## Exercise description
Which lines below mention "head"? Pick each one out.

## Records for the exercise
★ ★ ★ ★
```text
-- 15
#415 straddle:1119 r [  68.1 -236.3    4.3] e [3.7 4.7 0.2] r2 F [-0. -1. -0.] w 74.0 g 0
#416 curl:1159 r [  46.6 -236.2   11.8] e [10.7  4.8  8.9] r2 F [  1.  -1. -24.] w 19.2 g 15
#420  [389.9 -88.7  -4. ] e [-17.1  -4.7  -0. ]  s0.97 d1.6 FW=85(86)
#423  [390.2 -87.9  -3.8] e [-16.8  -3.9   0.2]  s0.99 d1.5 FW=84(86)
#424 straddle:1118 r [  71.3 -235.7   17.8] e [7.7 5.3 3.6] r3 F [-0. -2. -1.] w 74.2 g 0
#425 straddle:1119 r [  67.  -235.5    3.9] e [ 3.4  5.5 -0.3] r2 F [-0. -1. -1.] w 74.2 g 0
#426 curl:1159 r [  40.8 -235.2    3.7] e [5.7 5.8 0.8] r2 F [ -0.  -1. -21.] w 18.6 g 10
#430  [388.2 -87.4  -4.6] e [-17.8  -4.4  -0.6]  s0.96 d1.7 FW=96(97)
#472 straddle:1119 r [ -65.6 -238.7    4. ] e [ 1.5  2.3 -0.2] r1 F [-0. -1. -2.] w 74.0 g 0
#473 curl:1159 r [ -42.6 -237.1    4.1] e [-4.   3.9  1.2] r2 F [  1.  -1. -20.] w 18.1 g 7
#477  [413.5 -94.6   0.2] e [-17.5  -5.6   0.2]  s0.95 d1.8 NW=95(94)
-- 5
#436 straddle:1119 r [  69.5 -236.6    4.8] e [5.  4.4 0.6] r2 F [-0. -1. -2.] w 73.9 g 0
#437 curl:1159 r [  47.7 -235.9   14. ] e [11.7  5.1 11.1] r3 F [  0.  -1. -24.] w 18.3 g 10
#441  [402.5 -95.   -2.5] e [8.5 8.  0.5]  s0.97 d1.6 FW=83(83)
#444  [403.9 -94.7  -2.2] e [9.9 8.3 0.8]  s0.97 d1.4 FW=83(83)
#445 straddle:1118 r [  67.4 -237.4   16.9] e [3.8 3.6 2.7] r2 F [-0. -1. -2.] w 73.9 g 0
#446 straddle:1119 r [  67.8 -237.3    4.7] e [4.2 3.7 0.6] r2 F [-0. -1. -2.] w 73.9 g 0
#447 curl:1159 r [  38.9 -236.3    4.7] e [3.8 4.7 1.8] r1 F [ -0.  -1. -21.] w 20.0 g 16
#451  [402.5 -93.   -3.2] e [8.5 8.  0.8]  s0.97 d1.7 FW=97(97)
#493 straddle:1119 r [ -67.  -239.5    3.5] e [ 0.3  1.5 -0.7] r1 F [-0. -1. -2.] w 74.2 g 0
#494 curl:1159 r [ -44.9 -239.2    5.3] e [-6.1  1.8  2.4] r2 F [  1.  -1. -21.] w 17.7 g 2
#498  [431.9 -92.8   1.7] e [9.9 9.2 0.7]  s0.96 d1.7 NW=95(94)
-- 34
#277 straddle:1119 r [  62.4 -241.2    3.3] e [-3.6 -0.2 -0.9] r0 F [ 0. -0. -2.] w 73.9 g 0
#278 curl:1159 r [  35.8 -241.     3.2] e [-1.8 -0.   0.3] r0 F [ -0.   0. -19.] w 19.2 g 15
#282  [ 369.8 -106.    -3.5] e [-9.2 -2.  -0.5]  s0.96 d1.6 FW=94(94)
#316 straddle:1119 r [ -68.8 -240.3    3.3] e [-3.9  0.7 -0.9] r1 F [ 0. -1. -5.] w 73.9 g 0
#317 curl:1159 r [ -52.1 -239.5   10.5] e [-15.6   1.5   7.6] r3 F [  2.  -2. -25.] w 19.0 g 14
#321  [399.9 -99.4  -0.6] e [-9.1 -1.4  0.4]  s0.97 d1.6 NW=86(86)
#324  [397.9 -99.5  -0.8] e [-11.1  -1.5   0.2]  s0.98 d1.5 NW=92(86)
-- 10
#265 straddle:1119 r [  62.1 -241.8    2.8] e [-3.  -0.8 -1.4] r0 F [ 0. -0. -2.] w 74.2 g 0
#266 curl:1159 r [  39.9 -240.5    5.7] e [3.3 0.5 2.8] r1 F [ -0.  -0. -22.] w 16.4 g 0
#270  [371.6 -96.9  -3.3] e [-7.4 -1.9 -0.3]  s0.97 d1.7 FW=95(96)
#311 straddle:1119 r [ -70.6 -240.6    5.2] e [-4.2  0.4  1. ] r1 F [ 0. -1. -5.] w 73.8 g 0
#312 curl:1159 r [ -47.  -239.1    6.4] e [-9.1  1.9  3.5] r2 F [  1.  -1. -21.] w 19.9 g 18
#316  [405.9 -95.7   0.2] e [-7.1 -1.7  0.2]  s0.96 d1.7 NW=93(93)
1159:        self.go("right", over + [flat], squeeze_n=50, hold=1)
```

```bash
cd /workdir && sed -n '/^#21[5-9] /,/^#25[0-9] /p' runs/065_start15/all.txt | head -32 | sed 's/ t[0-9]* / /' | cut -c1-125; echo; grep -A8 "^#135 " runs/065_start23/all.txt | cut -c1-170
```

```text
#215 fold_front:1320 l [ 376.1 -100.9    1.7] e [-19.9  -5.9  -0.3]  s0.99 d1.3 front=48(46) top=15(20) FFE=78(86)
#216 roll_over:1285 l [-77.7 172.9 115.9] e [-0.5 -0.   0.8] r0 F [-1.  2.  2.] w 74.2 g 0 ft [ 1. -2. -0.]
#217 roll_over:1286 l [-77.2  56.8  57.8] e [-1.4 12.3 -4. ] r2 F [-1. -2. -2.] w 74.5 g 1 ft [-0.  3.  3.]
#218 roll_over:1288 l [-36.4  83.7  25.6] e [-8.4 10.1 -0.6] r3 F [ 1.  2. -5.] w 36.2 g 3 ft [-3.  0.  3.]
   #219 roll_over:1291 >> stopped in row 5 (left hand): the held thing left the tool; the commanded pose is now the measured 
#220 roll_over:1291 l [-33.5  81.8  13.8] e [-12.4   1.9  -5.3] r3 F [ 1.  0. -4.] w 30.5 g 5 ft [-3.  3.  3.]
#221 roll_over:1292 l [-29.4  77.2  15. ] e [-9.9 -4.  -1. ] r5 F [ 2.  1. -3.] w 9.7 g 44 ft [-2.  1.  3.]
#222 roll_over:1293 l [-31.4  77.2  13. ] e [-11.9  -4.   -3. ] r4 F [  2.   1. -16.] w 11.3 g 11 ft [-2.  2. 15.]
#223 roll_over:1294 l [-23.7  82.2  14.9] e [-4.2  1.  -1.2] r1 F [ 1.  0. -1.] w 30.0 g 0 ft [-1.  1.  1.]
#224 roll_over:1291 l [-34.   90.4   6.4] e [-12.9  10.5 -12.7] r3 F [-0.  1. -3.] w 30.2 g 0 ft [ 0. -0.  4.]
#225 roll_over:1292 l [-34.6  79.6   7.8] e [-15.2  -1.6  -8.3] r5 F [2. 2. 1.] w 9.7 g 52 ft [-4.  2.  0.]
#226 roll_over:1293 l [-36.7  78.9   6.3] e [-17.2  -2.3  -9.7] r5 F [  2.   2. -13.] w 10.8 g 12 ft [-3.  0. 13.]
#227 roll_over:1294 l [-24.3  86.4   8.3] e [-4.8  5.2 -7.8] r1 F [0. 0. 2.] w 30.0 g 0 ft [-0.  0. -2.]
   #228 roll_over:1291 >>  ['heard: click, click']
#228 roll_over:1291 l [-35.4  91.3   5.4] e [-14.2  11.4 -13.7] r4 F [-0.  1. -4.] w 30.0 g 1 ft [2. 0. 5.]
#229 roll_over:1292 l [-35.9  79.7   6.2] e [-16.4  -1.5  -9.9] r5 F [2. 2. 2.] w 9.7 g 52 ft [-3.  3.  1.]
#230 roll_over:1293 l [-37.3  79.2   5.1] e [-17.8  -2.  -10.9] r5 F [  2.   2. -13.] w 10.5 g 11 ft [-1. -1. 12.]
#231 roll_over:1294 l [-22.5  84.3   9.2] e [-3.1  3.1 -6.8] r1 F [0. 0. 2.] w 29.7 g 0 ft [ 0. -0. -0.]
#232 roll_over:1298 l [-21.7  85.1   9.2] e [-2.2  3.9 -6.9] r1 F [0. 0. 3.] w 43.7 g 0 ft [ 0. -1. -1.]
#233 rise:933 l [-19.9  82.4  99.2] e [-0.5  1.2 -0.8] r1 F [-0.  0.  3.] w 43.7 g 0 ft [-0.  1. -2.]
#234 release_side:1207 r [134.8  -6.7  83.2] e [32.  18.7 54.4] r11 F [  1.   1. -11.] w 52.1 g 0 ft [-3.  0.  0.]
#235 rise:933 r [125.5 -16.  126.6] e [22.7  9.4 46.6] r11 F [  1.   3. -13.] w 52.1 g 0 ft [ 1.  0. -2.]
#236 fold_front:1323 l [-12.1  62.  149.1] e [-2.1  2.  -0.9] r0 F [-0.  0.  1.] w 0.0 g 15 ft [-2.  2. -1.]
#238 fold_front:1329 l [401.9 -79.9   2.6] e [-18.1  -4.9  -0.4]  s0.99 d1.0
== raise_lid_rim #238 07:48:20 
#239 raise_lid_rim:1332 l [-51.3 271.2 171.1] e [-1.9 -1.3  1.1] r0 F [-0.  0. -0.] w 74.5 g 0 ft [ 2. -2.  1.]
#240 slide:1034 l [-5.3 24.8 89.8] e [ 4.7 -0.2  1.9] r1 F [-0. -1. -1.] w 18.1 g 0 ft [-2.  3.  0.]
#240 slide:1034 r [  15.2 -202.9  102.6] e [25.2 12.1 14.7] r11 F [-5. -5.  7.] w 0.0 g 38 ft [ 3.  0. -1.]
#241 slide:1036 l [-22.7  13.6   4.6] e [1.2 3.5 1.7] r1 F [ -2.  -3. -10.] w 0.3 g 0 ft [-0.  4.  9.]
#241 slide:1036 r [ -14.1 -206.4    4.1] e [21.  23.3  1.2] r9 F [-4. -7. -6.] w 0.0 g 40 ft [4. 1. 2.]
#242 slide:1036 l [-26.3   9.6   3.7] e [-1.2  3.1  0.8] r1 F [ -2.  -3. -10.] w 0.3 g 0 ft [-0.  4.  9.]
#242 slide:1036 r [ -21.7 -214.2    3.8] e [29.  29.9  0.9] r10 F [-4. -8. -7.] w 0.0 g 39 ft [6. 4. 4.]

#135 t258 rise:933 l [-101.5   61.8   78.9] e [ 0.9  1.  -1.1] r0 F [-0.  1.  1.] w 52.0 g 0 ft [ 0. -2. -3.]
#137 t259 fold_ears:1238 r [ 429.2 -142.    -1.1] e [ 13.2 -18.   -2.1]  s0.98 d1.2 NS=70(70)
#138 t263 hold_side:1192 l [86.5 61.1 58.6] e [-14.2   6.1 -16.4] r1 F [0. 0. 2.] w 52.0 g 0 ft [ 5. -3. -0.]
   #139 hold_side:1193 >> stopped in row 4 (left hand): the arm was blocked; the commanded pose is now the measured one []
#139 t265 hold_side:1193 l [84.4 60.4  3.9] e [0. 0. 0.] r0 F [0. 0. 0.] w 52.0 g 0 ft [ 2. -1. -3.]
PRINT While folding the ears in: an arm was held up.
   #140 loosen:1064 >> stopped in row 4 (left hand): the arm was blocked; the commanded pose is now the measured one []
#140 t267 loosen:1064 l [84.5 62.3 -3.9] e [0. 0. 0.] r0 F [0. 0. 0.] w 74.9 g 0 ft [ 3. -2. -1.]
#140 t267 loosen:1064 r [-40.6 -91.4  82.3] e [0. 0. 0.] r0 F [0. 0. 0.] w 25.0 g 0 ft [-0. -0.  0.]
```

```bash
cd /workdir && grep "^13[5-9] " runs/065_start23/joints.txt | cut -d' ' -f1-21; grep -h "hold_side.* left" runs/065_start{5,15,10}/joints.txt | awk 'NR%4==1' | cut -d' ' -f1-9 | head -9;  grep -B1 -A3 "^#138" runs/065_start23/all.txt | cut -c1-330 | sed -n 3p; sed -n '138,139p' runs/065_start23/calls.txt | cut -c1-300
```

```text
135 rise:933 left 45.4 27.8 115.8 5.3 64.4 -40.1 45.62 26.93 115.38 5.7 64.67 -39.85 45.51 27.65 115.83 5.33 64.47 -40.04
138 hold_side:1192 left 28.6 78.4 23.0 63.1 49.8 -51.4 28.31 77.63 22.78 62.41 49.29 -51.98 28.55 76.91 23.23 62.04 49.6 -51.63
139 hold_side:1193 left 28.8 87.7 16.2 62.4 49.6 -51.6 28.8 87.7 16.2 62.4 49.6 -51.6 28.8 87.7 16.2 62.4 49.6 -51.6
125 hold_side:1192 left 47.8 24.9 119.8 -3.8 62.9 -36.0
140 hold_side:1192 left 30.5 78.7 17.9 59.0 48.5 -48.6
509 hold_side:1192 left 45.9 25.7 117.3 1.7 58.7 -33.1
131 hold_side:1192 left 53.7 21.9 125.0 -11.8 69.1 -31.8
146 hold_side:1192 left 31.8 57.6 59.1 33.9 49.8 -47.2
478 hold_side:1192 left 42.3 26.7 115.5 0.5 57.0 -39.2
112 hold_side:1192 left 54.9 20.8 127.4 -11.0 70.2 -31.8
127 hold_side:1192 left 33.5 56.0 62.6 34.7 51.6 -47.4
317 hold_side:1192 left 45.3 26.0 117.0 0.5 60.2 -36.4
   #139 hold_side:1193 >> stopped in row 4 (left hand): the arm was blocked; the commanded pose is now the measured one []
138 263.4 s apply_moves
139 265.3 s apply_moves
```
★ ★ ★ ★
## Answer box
cd /workdir && sed -n '/^#21[5-9] /,/^#25[0-9] /p' runs/065_start15/all.txt | head -32 | sed 's/ t[0-9]* / /' | cut -c1-125; echo; grep -A8 "^#135 " runs/065_start23/all.txt | cut -c1-170
cd /workdir && grep "^13[5-9] " runs/065_start23/joints.txt | cut -d' ' -f1-21; grep -h "hold_side.* left" runs/065_start{5,15,10}/joints.txt | awk 'NR%4==1' | cut -d' ' -f1-9 | head -9;  grep -B1 -A3 "^#138" runs/065_start23/all.txt | cut -c1-330 | sed -n 3p; sed -n '138,139p' runs/065_start23/calls.txt | cut -c1-300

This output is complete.